Inzwischen arbeitest du bei VW in der Automobilindustrie, die sich mitten im digitalen Wandel befindet. Vielen Technikern sind die damit einhergehenden rechtlichen Belange vielleicht nicht unbedingt vertraut. Hast du die Erfahrung gemacht, dass du aufgrund deiner EULISP-Vorbildung einen besseren Draht zu den Naturwissenschaftler/-innen findest?
Also total, ich glaube aber das liegt nicht direkt am EULISP, sondern vielleicht auch an dem Typ von Juristen und Juristinnen, die vom EULISP angezogen werden. Das sind in der Regel nicht die Juristen, die ausschließlich im stillen Kämmerlein arbeiten wollen. Ich glaube das Juristen, die IT-Recht machen, einfach ein anderer Menschenschlag sind, durchaus kommunikativer und mit einem besonderem Interesse an der Technik. Außerdem schaffen sie es, nicht ständig Fachvokabular zu verwenden. Also, wenn ich vorhin von Naturalrestitution oder ähnlichem geredet habe, das wird man in meiner Beratung nicht hören. Bei den Gesellschaftsrechtlern mag das vielleicht anders sein.
Eine wichtige Überschneidung zwischen Technikern und IT-Juristen bildet das Thema Open Source Software. Ist das auch ein Arbeitsschwerpunkt in der VW-Rechtsabteilung?

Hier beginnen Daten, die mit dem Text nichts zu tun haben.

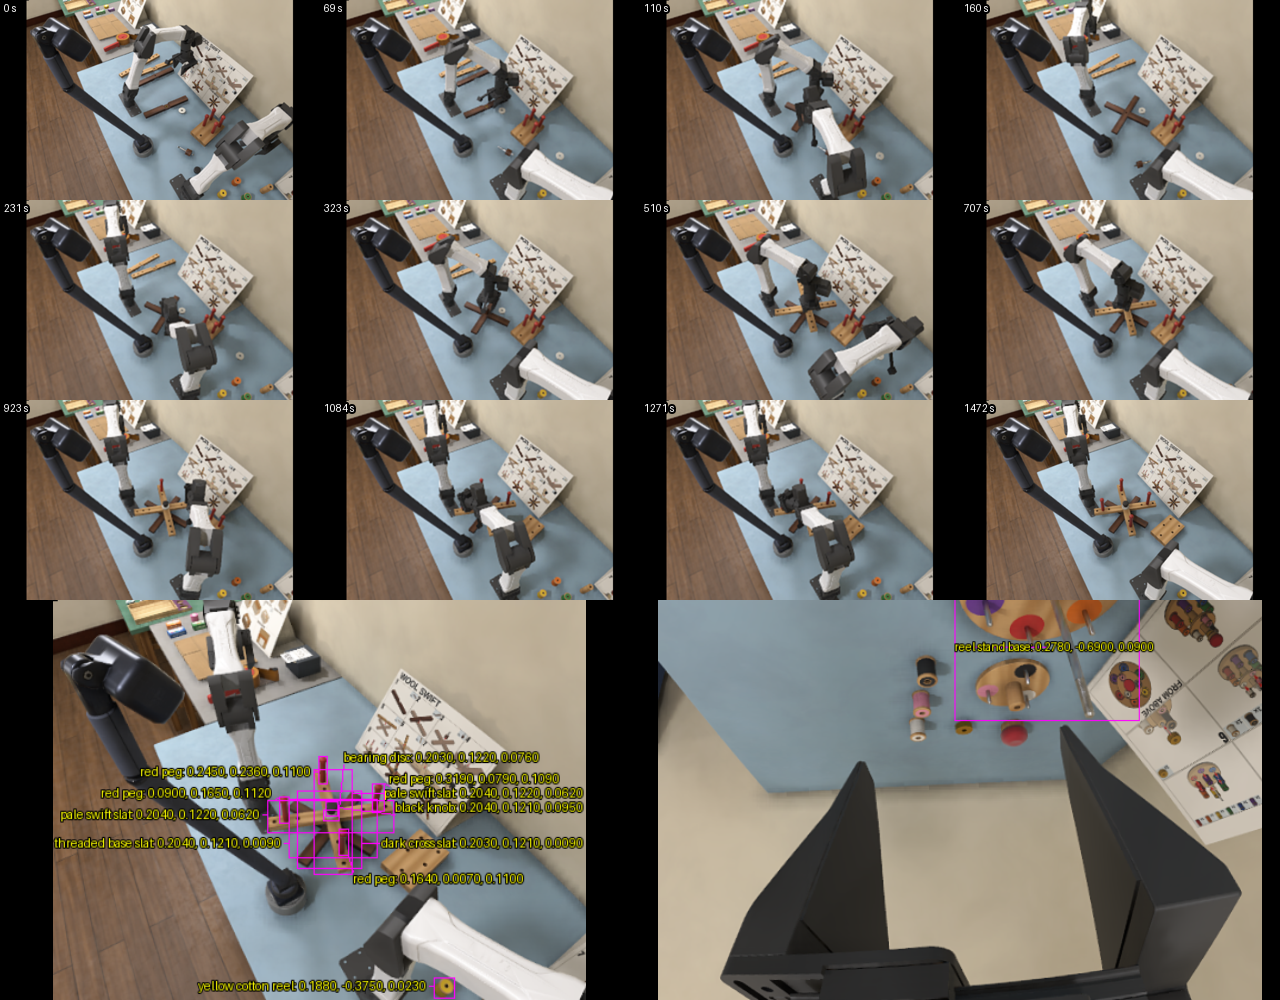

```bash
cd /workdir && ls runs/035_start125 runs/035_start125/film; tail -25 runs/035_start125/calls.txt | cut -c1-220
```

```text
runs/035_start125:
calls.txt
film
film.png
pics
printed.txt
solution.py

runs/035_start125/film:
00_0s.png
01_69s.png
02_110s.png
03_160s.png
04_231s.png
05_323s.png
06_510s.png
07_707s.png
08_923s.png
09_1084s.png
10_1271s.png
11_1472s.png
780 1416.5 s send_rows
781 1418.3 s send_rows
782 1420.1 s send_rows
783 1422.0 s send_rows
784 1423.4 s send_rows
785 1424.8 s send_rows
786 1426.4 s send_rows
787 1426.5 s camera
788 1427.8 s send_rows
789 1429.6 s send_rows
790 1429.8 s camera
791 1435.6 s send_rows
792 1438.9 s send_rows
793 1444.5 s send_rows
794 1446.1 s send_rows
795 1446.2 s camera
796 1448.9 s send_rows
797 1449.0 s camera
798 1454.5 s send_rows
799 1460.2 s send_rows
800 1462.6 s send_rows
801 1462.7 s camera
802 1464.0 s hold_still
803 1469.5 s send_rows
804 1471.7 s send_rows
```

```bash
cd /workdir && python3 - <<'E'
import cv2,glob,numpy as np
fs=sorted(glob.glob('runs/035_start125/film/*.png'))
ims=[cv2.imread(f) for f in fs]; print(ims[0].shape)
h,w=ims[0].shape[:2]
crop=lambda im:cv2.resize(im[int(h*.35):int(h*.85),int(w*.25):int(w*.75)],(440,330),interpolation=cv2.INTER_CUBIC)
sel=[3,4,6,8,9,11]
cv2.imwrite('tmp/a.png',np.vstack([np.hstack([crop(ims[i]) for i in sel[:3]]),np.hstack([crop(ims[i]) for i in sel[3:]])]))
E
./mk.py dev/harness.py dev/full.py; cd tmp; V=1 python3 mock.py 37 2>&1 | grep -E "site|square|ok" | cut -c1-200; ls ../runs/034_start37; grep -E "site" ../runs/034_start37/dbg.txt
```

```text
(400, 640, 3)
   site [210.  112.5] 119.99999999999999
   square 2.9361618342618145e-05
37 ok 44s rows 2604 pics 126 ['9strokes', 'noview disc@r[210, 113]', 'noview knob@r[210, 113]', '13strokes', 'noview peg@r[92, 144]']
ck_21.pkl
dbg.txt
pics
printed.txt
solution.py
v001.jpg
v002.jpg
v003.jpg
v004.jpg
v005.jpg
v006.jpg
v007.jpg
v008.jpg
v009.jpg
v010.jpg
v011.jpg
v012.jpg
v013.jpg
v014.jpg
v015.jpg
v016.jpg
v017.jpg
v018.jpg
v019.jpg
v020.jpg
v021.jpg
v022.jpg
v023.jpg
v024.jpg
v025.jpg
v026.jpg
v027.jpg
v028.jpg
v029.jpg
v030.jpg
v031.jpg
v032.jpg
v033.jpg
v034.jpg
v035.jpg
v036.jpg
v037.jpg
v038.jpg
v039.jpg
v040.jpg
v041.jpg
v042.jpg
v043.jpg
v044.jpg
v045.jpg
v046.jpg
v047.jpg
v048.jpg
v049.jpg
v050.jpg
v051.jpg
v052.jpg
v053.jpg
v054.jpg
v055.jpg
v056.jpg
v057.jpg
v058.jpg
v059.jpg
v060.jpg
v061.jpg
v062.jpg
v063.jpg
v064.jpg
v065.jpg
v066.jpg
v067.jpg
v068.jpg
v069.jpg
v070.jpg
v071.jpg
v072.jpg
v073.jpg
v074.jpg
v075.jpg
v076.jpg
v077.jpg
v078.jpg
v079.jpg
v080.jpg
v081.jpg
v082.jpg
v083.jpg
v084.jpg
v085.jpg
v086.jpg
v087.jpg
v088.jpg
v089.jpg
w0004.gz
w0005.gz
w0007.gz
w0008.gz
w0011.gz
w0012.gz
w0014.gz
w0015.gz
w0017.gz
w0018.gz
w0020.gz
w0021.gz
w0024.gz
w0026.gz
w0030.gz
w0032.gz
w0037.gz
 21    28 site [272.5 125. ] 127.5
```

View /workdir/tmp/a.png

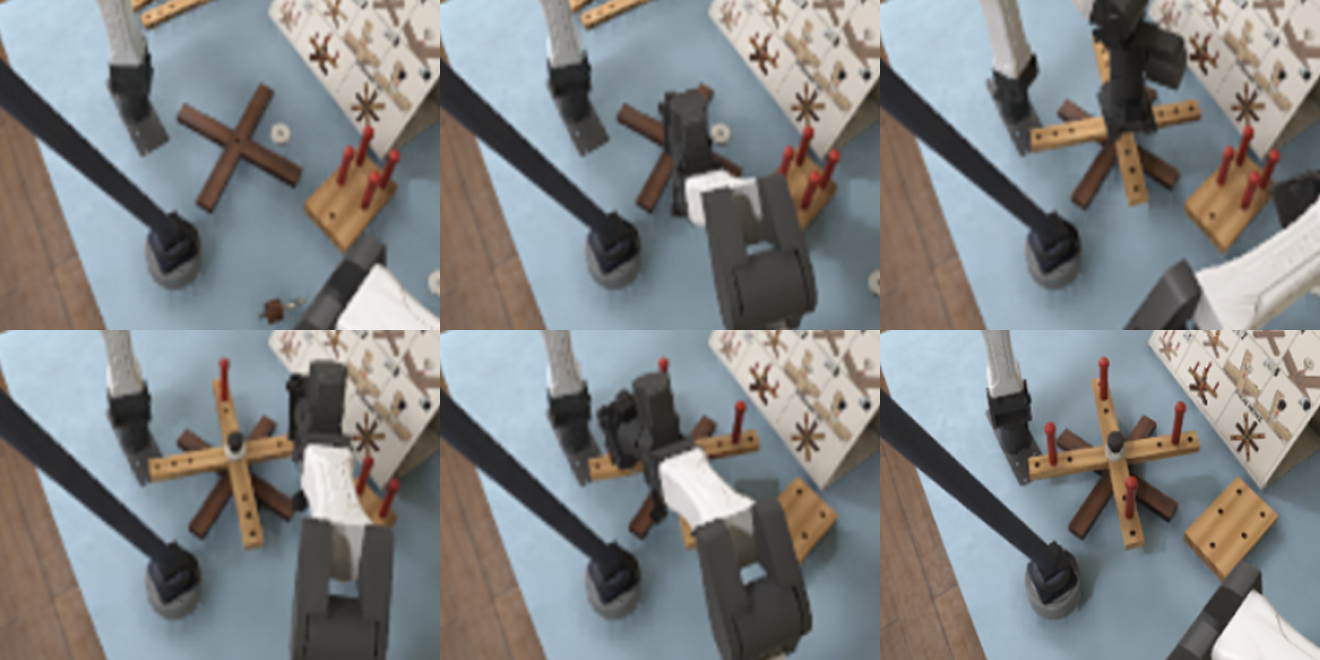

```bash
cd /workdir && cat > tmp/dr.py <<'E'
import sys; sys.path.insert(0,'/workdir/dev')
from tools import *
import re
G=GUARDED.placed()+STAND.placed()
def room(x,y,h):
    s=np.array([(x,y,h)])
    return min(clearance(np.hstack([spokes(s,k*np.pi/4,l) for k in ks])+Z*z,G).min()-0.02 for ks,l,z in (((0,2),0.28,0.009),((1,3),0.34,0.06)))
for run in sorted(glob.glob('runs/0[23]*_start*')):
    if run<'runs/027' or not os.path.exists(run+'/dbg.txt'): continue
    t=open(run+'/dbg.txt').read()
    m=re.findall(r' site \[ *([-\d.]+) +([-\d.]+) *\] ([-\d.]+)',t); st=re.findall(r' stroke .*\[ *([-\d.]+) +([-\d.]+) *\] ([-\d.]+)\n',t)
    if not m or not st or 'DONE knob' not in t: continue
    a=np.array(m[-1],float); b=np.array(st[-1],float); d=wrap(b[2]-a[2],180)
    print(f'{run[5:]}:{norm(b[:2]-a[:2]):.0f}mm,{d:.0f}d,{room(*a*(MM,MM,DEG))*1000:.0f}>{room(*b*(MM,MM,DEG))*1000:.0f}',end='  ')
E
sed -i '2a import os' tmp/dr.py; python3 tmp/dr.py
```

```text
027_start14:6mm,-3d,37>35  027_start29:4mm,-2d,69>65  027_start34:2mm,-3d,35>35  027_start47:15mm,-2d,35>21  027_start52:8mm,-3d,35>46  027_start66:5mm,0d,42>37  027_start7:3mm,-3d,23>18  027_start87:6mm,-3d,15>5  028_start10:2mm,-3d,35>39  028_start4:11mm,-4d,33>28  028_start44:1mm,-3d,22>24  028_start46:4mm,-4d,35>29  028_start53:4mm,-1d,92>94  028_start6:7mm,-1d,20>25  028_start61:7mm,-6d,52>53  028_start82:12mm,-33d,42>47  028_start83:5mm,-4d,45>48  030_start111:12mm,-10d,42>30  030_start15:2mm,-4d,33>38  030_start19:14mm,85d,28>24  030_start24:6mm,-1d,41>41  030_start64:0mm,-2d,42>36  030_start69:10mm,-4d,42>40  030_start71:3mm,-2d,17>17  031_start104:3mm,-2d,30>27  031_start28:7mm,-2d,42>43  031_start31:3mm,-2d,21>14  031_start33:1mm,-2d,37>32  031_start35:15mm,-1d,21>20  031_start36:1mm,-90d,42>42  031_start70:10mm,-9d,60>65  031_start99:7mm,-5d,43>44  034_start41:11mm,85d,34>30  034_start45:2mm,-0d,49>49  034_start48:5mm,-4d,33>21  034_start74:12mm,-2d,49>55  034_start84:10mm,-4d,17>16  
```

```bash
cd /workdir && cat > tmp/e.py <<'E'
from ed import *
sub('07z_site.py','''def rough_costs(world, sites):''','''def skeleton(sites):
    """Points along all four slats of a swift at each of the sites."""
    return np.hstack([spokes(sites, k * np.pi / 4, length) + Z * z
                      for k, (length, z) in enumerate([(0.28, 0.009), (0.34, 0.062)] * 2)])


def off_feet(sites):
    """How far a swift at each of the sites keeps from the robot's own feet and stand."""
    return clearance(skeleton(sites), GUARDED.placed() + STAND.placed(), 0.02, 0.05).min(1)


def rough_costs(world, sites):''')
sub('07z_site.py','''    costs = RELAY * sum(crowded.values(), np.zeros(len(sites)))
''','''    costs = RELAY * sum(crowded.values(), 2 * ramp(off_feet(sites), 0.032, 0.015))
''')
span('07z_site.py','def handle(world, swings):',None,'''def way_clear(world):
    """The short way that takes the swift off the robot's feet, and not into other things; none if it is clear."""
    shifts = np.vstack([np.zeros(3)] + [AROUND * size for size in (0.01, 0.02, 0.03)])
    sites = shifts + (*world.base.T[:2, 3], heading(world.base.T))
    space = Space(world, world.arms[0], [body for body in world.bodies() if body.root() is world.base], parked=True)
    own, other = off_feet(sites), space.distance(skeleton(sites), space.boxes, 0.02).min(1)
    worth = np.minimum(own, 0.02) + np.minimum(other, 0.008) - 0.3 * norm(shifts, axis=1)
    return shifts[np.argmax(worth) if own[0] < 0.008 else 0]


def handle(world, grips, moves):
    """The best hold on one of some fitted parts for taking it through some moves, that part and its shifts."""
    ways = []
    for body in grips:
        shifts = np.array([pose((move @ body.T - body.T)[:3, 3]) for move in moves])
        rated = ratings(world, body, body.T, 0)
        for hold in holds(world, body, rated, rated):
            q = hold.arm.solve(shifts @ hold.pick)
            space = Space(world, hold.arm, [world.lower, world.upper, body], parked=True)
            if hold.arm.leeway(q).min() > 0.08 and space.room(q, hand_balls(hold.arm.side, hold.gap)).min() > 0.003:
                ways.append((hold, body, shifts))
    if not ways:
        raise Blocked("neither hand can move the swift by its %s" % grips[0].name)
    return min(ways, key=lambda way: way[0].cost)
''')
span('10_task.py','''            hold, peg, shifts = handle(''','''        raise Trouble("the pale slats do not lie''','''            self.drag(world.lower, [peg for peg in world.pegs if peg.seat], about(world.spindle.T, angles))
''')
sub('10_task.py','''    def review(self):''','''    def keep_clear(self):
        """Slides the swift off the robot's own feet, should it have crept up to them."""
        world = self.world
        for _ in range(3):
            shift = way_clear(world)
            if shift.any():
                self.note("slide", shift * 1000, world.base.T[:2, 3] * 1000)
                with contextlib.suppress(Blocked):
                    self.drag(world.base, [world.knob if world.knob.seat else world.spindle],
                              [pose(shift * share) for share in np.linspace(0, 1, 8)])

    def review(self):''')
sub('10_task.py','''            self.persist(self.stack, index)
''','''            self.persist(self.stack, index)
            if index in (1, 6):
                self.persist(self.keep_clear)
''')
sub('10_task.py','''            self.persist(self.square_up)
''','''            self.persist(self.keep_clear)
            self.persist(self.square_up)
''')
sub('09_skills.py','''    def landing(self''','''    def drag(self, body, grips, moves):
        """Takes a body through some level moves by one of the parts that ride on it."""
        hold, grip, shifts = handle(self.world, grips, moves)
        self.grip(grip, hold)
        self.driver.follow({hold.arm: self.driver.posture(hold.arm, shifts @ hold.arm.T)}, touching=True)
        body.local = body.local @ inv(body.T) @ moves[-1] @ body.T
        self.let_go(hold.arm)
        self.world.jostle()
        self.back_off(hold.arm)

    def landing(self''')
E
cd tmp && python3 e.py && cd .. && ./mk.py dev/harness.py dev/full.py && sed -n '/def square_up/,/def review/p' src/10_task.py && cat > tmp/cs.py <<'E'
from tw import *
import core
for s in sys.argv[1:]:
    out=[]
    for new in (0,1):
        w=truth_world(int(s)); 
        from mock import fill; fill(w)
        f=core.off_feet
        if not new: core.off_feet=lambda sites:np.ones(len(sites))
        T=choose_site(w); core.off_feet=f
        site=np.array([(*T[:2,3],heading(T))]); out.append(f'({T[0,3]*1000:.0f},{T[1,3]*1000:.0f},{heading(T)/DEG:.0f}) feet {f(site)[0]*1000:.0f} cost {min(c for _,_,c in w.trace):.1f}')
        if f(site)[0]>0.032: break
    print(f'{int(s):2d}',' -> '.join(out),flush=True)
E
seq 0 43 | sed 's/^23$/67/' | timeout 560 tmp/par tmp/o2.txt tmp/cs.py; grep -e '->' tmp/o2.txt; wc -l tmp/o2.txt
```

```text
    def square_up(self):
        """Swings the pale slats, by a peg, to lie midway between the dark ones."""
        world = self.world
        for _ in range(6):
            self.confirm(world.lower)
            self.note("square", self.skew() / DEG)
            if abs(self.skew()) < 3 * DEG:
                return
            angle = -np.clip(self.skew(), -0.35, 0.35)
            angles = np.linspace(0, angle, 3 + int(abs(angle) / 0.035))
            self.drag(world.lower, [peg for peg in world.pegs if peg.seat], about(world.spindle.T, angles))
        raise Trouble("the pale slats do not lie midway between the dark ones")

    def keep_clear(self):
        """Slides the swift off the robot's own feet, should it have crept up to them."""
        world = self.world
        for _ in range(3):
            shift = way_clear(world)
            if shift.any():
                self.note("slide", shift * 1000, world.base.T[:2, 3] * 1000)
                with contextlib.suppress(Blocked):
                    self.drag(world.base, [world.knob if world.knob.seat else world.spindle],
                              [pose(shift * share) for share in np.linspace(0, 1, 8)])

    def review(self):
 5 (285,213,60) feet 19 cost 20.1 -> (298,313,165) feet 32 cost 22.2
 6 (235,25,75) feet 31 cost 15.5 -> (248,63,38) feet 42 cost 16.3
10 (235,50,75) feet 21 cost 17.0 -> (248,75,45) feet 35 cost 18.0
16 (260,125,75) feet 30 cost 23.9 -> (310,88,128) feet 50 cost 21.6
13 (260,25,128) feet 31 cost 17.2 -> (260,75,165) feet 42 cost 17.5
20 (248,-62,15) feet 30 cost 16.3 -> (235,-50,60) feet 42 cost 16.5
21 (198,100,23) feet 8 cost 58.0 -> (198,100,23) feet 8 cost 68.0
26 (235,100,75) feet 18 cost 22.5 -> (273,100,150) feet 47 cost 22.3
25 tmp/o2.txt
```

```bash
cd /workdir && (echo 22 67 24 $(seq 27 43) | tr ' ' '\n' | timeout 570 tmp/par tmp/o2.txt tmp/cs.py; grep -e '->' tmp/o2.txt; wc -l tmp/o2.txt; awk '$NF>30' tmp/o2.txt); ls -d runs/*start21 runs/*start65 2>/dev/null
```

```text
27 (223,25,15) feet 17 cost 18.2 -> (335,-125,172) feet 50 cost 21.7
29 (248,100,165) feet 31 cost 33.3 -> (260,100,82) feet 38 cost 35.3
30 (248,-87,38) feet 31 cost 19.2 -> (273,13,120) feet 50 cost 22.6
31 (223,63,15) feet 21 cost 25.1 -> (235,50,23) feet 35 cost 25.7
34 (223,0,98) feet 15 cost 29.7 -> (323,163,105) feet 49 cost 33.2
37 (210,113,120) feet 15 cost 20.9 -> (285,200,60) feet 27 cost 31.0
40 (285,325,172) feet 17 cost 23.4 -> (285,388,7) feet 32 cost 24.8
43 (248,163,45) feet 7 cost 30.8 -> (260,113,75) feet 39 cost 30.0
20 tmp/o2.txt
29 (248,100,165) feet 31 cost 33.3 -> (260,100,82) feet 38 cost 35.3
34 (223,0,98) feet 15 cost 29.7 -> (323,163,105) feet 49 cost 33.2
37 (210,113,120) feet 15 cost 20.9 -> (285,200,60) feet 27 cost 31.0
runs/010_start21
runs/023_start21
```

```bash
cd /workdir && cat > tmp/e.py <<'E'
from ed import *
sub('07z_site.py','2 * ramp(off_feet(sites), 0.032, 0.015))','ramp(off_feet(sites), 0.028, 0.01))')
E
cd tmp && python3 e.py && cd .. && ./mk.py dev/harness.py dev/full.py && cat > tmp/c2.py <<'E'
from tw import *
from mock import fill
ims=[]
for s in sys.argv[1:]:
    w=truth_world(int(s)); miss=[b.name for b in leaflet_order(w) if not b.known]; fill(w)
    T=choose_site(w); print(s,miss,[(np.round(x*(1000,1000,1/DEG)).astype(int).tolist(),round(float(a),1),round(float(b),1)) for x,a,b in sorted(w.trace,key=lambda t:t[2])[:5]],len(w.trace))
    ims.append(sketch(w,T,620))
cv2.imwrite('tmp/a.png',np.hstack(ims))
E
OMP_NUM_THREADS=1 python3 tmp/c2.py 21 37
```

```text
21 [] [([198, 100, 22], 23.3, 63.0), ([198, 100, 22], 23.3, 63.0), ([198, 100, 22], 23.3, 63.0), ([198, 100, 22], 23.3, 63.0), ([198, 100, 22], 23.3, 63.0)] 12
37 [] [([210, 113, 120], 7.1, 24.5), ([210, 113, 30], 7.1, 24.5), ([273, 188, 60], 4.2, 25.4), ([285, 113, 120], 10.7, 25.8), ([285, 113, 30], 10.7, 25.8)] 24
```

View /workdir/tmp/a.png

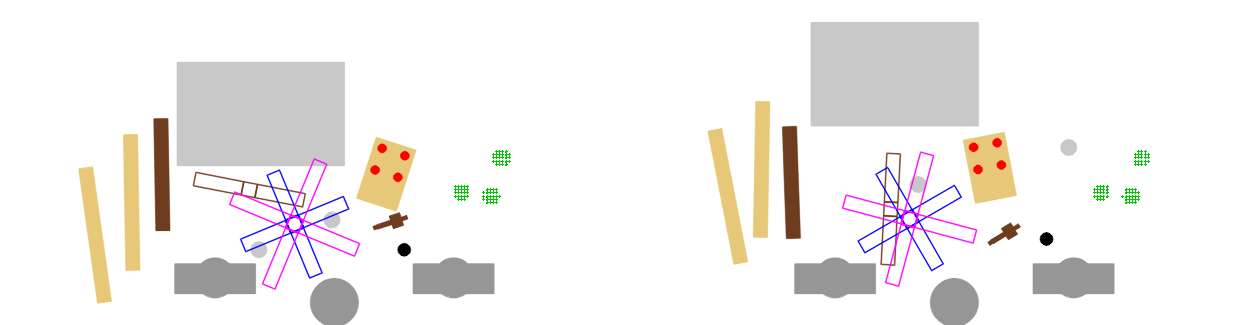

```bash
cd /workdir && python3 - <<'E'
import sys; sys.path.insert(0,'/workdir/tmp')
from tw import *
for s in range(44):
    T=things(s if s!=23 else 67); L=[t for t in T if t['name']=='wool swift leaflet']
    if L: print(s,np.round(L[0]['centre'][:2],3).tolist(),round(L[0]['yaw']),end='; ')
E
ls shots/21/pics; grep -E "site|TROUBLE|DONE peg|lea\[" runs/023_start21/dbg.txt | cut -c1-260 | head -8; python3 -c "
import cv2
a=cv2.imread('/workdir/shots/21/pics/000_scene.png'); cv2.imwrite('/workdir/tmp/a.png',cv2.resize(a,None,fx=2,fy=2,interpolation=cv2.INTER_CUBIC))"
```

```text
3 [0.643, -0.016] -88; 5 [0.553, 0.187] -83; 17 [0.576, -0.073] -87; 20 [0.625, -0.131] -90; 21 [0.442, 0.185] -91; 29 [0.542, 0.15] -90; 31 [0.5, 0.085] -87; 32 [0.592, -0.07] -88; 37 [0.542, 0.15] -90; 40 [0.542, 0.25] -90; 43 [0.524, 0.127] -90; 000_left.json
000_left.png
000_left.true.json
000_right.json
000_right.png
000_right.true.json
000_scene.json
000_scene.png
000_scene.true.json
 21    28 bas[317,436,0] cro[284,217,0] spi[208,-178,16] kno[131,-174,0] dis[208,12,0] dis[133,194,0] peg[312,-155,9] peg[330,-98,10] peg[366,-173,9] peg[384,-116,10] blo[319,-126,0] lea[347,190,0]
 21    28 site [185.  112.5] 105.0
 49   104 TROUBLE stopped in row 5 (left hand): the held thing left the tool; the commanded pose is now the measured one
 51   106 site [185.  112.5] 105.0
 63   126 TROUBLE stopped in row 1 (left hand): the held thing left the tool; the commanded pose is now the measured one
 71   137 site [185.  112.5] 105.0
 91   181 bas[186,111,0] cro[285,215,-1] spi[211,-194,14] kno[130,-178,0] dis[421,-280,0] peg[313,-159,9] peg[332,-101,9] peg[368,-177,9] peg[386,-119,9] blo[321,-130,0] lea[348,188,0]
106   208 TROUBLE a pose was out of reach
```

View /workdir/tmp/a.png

Das ist ein Riesenthema bei uns, weil niemand in die Copyleft-Falle treten will. Wir haben in der Rechtsabteilung Kollegen, die sind spezialisiert auf Open Source, die gucken sich das alles an. Bei uns wird auch jedes Produkt auf Open Source geprüft, also insbesondere auf Copyleft und mögliche Incompliances der verschiedenen Softwarelizenzen. Das ist aus meiner Sicht weiterhin eines der meistunterschätzten Themen, die wir so auf dem Markt haben. Ich glaube, viele wissen gar nicht, was da für Risiken in ihren Systemen schlummern. Nun gibt es inzwischen auch genug Open-Source-Trolle, die darauf aus sind mit Unterlassungsverfügungen zu drohen. Das ist natürlich ein reales Risiko.
Welche Bedeutung hatte das EULISP rückblickend für deinen Lebensweg?
Also ich muss ehrlich sagen, für mich war es schon einschneidend, weil ich eh schon in dieser IT-Schiene war, mich dann aber komplett darauf eingelassen habe und dadurch dann auch zum Doktor gekommen bin, zum ersten Job und es dann ging es immer so weiter. Von daher war das EULISP für mich eine Verfestigung der Richtung.